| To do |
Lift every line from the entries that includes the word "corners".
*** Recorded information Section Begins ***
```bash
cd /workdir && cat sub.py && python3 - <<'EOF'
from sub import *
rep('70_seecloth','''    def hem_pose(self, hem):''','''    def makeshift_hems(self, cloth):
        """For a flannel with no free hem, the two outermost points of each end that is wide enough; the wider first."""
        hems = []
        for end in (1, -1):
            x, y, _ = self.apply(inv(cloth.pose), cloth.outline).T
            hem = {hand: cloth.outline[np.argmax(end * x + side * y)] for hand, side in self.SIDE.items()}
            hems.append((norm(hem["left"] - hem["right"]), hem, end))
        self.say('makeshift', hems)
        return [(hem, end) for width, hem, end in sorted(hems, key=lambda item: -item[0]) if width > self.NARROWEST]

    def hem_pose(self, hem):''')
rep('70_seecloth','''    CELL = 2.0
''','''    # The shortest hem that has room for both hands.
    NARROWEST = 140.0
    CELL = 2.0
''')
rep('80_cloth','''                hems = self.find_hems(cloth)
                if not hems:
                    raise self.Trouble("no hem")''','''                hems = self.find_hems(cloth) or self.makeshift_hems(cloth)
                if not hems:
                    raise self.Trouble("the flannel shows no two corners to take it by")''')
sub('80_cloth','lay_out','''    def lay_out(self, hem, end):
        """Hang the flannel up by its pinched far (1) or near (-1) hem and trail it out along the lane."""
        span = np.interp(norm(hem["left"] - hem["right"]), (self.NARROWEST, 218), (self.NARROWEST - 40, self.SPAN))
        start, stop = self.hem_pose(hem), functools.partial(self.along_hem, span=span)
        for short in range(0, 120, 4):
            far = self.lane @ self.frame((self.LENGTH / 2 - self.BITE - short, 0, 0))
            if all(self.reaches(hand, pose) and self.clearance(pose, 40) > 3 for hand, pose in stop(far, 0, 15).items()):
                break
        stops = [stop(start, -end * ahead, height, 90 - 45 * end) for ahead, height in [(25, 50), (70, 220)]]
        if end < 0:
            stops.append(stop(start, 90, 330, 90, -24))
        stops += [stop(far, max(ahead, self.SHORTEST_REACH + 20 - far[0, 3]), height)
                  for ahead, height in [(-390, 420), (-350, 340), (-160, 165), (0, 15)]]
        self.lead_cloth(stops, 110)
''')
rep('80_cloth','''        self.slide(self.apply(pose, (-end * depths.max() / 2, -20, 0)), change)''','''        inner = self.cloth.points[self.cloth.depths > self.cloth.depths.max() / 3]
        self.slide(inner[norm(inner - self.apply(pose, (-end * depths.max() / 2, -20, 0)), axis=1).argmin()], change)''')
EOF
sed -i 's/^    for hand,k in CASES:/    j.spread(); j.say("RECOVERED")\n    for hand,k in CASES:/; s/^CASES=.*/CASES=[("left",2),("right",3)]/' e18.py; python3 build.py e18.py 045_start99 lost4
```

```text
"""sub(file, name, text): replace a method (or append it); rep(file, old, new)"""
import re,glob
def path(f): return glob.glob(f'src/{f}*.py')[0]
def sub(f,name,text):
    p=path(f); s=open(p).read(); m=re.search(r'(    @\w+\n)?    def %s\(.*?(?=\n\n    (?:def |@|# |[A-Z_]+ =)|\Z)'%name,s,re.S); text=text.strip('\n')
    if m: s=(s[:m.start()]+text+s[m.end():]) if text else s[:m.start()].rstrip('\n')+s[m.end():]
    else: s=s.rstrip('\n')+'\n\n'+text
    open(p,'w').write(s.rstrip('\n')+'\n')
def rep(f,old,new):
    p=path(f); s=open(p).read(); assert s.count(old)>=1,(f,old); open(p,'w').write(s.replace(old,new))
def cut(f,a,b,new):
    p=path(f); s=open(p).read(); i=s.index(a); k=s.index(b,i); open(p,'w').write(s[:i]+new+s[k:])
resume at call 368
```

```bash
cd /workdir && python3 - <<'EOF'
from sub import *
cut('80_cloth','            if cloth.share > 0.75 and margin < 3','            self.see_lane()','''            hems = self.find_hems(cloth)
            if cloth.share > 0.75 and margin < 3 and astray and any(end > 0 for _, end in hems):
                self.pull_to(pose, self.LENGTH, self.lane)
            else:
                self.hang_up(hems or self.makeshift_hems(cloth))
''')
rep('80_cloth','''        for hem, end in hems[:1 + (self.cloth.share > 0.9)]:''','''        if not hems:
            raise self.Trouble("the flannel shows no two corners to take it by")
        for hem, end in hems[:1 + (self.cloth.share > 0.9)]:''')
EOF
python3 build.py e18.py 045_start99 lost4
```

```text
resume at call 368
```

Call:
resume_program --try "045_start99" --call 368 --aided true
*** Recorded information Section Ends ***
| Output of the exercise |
                    raise self.Trouble("the flannel shows no two corners to take it by")''')
            raise self.Trouble("the flannel shows no two corners to take it by")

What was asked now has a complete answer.